Foreign investor outflows from Gulf Arab markets during recent political unrest have been significantly lower than those seen during the financial crisis, the regional head of custody at HSBC said.
Stock markets in the region have been pretty resilient to political turmoil, signalling a positive tone among investors, said Arindam Das, who is also deputy head of the UK lender's securities services for the Middle East and North Africa (MENA) region.
"I have seen far less money going out of markets here than what I saw during the financial crisis. Maybe the reason that money is not flowing out is in anticipation of something good that will happen," Mr Das said in an interview last week.
Most Gulf Arab markets have shrugged off initial losses when unprecedented political unrest in countries like Bahrain led to stock market sell-offs.

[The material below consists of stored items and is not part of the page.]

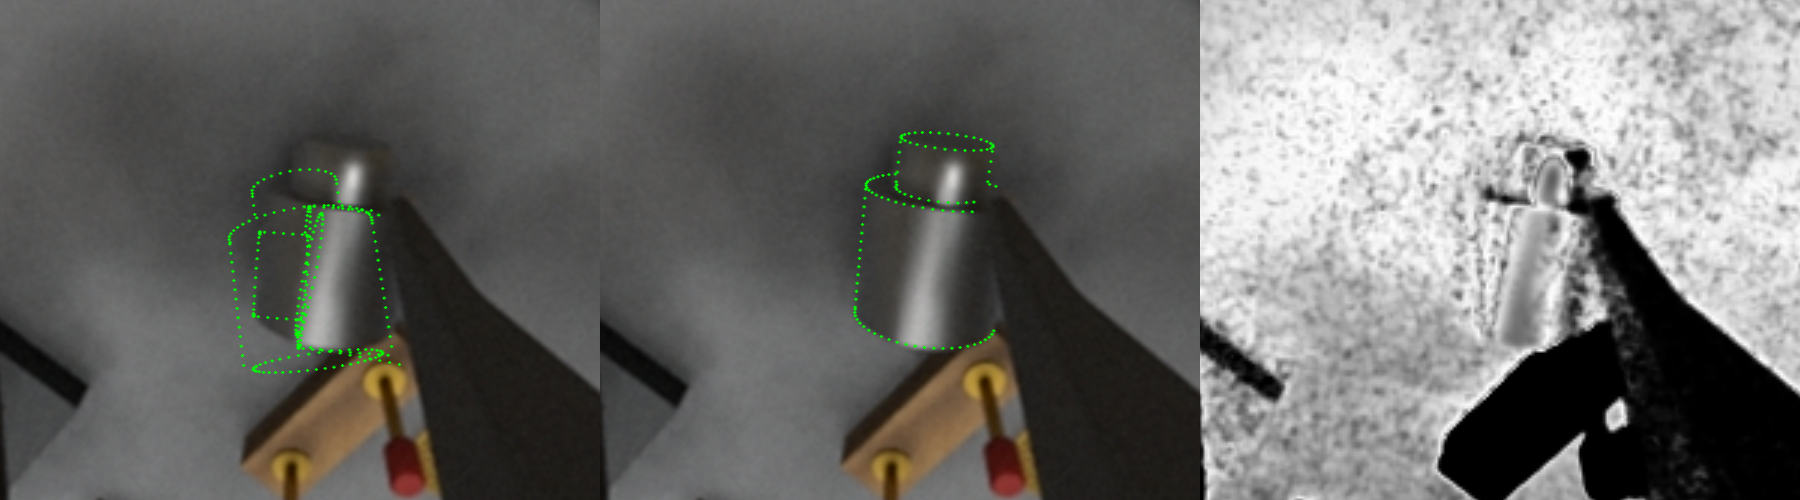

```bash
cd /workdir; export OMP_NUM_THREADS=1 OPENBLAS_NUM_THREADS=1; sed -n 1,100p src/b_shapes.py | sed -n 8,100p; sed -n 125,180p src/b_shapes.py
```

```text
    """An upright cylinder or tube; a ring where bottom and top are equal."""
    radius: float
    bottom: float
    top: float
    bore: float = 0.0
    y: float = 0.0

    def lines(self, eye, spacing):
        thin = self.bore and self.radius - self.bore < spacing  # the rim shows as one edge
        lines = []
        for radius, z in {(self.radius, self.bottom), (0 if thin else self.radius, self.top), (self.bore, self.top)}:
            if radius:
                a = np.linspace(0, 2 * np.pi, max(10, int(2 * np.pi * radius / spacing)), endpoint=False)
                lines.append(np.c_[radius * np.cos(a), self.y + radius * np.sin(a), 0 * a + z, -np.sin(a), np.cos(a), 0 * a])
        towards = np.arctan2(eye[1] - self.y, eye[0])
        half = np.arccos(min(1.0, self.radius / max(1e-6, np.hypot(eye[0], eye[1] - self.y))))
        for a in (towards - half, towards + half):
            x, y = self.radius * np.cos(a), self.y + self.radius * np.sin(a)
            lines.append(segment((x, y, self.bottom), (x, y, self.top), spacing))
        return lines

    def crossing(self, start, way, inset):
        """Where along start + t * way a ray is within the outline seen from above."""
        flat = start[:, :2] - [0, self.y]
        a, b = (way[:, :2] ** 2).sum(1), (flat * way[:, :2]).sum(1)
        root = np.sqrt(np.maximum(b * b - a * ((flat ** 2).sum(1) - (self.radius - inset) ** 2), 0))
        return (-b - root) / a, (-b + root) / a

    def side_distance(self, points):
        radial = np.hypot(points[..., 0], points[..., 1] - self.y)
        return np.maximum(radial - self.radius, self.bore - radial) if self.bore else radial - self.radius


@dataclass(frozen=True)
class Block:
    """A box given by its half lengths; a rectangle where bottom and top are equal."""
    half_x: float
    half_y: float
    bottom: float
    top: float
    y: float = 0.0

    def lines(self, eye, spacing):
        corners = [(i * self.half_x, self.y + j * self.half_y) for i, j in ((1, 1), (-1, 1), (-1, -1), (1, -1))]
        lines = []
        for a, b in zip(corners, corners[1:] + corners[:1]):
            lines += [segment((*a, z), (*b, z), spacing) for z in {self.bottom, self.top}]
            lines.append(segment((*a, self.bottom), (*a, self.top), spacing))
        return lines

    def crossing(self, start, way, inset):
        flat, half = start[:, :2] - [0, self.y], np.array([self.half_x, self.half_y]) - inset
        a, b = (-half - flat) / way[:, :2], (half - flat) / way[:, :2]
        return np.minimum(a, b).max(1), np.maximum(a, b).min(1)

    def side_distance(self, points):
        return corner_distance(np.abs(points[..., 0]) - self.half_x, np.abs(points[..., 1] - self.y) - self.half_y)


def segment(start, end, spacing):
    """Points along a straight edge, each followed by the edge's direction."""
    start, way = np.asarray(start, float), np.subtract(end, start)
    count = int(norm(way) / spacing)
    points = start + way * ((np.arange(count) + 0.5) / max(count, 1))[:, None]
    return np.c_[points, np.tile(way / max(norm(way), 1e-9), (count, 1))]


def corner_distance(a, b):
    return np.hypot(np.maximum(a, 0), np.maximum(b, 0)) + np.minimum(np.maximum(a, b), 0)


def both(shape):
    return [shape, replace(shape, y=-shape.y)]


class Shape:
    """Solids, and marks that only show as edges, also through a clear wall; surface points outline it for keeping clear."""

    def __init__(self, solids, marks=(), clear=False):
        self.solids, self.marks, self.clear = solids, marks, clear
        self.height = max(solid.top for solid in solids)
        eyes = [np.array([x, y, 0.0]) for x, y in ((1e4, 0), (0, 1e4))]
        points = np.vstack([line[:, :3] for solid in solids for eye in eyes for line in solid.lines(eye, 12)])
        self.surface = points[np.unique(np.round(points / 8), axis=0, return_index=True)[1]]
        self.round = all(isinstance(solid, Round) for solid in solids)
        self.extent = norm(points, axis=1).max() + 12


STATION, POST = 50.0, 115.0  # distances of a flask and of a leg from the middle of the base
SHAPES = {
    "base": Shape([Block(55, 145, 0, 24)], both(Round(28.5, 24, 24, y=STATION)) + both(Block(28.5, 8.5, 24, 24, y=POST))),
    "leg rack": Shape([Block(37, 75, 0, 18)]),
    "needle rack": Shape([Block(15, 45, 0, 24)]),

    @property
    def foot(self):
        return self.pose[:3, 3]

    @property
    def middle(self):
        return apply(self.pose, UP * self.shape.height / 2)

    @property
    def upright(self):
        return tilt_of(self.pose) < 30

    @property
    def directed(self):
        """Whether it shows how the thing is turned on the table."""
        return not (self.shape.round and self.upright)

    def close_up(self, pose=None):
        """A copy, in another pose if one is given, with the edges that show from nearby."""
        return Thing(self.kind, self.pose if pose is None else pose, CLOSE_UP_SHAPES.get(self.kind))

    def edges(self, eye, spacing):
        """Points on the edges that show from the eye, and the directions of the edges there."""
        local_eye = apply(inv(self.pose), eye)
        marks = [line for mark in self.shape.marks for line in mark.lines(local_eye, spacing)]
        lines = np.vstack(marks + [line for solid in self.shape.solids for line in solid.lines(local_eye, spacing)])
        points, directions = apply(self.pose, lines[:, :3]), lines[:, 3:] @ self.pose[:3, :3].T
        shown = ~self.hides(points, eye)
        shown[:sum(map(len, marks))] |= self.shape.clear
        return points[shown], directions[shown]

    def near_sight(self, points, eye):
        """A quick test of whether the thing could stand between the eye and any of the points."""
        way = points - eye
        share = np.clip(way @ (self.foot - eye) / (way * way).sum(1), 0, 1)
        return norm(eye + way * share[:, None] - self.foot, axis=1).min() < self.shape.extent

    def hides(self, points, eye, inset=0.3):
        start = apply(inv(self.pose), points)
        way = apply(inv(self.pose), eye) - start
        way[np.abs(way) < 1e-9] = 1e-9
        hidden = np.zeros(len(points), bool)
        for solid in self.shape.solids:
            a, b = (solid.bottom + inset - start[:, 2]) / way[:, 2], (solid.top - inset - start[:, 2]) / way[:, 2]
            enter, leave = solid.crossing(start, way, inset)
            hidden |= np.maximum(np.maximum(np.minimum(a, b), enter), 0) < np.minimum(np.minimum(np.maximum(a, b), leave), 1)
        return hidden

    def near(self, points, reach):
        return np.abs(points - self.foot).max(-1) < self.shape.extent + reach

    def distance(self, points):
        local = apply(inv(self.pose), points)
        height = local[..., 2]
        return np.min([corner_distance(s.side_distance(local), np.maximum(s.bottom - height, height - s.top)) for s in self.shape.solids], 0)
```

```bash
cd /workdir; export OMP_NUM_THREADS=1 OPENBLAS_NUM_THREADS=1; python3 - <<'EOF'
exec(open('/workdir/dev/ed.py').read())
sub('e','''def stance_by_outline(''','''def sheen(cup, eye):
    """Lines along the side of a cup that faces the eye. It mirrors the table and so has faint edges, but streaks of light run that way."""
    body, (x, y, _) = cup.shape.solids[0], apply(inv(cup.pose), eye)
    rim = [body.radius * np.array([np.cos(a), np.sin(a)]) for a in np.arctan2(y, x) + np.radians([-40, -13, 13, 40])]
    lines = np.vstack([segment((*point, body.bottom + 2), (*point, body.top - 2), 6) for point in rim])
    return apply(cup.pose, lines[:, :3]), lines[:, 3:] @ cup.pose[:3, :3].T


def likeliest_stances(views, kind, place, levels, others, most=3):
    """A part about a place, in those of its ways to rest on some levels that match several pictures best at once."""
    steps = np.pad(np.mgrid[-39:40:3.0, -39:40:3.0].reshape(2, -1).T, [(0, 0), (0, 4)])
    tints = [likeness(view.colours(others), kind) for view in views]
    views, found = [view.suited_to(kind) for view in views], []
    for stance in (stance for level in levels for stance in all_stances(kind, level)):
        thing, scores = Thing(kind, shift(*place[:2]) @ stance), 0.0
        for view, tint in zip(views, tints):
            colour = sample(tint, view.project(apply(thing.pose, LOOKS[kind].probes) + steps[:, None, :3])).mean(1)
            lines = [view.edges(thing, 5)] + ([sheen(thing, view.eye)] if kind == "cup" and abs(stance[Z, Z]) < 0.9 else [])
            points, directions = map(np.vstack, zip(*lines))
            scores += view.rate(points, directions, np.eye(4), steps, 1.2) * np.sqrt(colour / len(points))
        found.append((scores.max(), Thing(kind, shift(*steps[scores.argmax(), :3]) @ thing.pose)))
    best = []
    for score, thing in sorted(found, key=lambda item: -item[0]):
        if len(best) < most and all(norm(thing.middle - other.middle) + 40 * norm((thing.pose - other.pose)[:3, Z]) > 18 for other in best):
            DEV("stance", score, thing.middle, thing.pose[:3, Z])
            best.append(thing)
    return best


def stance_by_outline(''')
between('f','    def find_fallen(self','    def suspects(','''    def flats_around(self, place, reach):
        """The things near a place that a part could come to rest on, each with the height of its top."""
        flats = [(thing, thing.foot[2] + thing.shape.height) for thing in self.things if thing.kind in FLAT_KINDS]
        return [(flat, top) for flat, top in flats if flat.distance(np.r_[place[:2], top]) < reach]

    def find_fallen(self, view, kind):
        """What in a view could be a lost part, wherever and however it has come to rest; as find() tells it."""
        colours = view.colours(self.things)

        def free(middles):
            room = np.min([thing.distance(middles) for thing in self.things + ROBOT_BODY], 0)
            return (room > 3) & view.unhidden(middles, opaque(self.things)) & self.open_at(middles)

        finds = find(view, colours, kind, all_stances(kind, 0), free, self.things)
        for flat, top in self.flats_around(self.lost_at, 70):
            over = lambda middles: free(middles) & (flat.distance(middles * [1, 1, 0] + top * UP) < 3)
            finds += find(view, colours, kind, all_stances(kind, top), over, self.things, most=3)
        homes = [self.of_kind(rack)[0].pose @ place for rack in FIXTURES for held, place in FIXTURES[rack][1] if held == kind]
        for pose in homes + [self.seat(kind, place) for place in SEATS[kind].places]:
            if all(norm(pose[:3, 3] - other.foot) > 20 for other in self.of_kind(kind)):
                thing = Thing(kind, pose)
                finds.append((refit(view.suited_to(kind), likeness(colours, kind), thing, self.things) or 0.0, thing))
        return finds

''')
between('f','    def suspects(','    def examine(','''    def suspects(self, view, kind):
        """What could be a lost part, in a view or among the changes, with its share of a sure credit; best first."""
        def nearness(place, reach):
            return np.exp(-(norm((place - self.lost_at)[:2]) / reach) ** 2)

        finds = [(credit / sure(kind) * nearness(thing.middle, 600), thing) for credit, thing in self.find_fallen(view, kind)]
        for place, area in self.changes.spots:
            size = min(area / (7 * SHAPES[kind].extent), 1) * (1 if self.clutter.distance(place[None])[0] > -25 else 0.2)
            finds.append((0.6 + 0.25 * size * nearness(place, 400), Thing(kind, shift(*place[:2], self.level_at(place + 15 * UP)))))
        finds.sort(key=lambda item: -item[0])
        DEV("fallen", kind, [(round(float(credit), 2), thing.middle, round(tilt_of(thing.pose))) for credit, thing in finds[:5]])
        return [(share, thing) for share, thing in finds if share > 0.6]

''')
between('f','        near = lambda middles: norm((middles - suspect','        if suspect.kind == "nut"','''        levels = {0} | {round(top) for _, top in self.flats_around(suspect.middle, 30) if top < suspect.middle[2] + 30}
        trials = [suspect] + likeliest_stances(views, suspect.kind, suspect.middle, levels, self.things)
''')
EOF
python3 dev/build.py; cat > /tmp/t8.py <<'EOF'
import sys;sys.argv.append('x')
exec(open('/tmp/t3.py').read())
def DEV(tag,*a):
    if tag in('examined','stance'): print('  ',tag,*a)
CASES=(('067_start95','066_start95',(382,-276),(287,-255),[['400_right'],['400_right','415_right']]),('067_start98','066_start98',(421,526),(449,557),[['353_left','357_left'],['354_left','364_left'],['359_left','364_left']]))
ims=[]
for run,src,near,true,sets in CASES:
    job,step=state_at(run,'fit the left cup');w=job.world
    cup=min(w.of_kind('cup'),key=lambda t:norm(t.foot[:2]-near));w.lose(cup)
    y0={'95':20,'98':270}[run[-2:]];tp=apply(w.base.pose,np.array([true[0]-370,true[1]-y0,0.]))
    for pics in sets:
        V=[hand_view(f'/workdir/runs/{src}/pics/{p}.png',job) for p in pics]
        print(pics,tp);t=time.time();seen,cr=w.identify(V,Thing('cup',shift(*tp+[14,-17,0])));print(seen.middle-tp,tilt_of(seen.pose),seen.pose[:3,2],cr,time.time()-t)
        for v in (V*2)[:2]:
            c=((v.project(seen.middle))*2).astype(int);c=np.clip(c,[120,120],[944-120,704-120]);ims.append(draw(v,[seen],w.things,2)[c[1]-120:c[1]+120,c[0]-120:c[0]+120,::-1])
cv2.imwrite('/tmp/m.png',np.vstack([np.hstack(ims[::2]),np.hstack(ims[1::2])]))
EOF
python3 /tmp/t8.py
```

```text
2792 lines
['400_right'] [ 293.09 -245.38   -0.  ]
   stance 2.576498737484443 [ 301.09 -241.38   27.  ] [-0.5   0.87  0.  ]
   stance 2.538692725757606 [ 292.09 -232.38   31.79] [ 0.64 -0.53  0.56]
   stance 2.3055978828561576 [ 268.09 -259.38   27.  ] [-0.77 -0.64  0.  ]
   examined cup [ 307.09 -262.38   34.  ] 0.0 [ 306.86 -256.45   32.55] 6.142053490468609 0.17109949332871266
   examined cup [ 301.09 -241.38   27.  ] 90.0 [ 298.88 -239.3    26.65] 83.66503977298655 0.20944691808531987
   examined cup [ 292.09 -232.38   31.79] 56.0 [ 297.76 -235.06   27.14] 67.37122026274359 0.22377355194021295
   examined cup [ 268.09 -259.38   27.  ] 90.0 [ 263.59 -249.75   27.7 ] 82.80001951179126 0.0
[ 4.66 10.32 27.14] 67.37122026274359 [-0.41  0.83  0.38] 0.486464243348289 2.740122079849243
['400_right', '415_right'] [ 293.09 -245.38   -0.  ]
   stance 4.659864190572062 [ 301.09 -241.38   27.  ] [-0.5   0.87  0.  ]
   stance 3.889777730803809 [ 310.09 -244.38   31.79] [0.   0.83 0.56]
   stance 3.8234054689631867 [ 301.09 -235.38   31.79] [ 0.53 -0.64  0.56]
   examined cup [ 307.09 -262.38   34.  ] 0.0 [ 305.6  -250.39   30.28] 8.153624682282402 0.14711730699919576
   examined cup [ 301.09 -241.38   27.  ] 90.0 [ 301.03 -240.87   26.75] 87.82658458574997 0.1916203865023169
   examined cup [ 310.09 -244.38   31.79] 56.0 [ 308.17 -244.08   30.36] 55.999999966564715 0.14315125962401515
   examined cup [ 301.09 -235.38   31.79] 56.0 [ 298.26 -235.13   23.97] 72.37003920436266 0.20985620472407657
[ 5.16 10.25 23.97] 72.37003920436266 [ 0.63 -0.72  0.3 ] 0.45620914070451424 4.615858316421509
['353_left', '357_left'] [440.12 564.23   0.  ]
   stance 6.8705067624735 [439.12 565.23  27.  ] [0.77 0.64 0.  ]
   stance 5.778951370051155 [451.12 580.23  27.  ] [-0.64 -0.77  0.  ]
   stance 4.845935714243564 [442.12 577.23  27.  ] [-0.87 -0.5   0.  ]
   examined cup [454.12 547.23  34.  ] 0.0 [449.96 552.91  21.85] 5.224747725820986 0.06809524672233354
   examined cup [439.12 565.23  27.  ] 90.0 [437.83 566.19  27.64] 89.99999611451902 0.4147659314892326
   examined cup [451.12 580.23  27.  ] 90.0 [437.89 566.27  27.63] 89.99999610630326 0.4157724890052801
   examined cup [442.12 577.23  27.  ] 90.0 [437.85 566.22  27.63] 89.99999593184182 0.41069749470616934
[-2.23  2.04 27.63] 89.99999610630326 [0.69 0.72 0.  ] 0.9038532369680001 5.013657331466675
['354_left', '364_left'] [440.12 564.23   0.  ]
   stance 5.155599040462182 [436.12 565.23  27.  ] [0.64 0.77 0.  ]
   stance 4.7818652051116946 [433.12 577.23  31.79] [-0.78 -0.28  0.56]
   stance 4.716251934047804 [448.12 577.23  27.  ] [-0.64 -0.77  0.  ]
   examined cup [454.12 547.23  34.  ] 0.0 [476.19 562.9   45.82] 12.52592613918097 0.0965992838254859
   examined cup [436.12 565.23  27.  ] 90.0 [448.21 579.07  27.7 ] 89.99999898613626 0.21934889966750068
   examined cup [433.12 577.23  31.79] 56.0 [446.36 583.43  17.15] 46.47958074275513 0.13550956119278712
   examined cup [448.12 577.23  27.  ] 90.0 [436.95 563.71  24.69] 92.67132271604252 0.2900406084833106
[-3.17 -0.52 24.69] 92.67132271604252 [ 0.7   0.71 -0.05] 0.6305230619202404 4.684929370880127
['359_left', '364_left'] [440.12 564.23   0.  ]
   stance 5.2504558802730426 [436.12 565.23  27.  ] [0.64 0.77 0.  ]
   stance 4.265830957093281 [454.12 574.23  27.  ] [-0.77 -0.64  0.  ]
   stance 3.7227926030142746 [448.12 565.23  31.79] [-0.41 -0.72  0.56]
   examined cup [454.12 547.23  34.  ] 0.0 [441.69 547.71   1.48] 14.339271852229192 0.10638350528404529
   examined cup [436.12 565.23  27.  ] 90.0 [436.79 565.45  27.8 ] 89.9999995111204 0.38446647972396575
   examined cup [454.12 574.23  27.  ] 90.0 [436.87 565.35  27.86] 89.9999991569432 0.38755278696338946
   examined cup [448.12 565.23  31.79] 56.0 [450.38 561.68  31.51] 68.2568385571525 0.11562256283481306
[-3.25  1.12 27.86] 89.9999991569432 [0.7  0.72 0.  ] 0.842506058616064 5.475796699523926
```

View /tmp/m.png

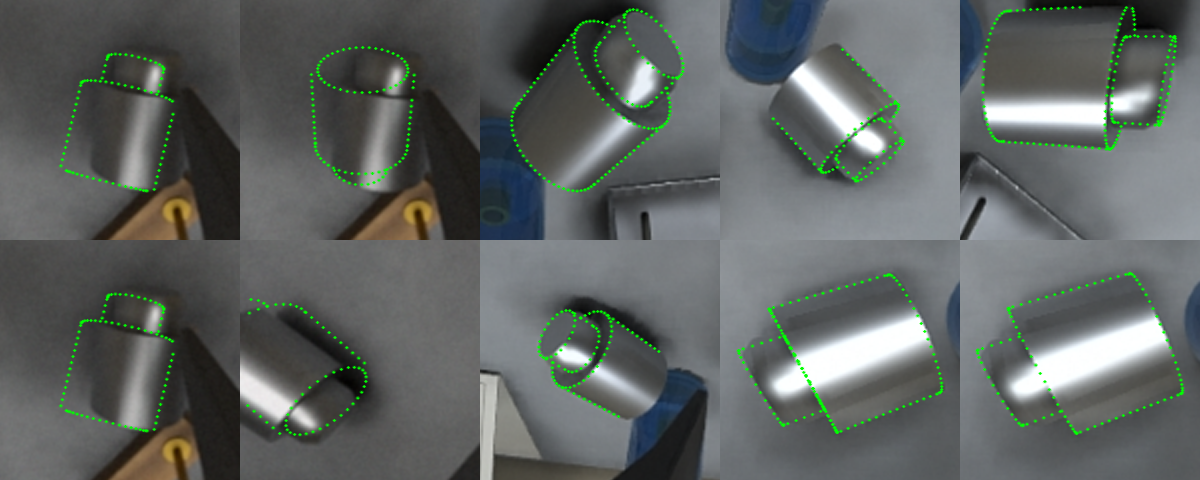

Dubai's flagship index, for instance, has risen over 12 per cent in the last month.
"The regional unrest could have had a far bigger impact on the markets than it actually has had," Mr Das said.
Improved settlement systems in countries like the United Arab Emirates and Qatar will result in more interest from institutional investors, the executive added.
Gulf markets have been traditionally dominated by retail investors who tend to follow a herd mentality, resulting in panic-driven selling when negative events unfold.
Bourses in Qatar and UAE have announced plans to implement the global standard Delivery Versus Payment (DvP) settlement system, seeking upgrades from index compiler MSCI which could attract index funds.
"The fundamental infrastructural changes that are happening now, like the DvP, will address some of the risk concerns conservative institutions will have," Mr Das said in the interview.
The executive said HSBC, which handles about 25 per cent to 30 per cent of all the institutional money flow in the region, was now turning towards local institutions in the region to boost its business.
Among the local institutions, the bank is mainly focusing on mutual funds and family offices, Mr Das said. At present about 80 per cent of clients are foreign institutions and the remaining are local firms, he said, adding some long-term conservative institutions have opened custody accounts recently without naming them.
"I have seen some big names who hadn't opened accounts earlier, opening accounts now. It's a positive sign but it's not enough to conclude that money will start pouring in," he added.
A bank offering custodian services usually holds and manages a client's securities or other assets on their behalf for a fee. The main objective is to reduce the risk of a client losing assets or having them stolen.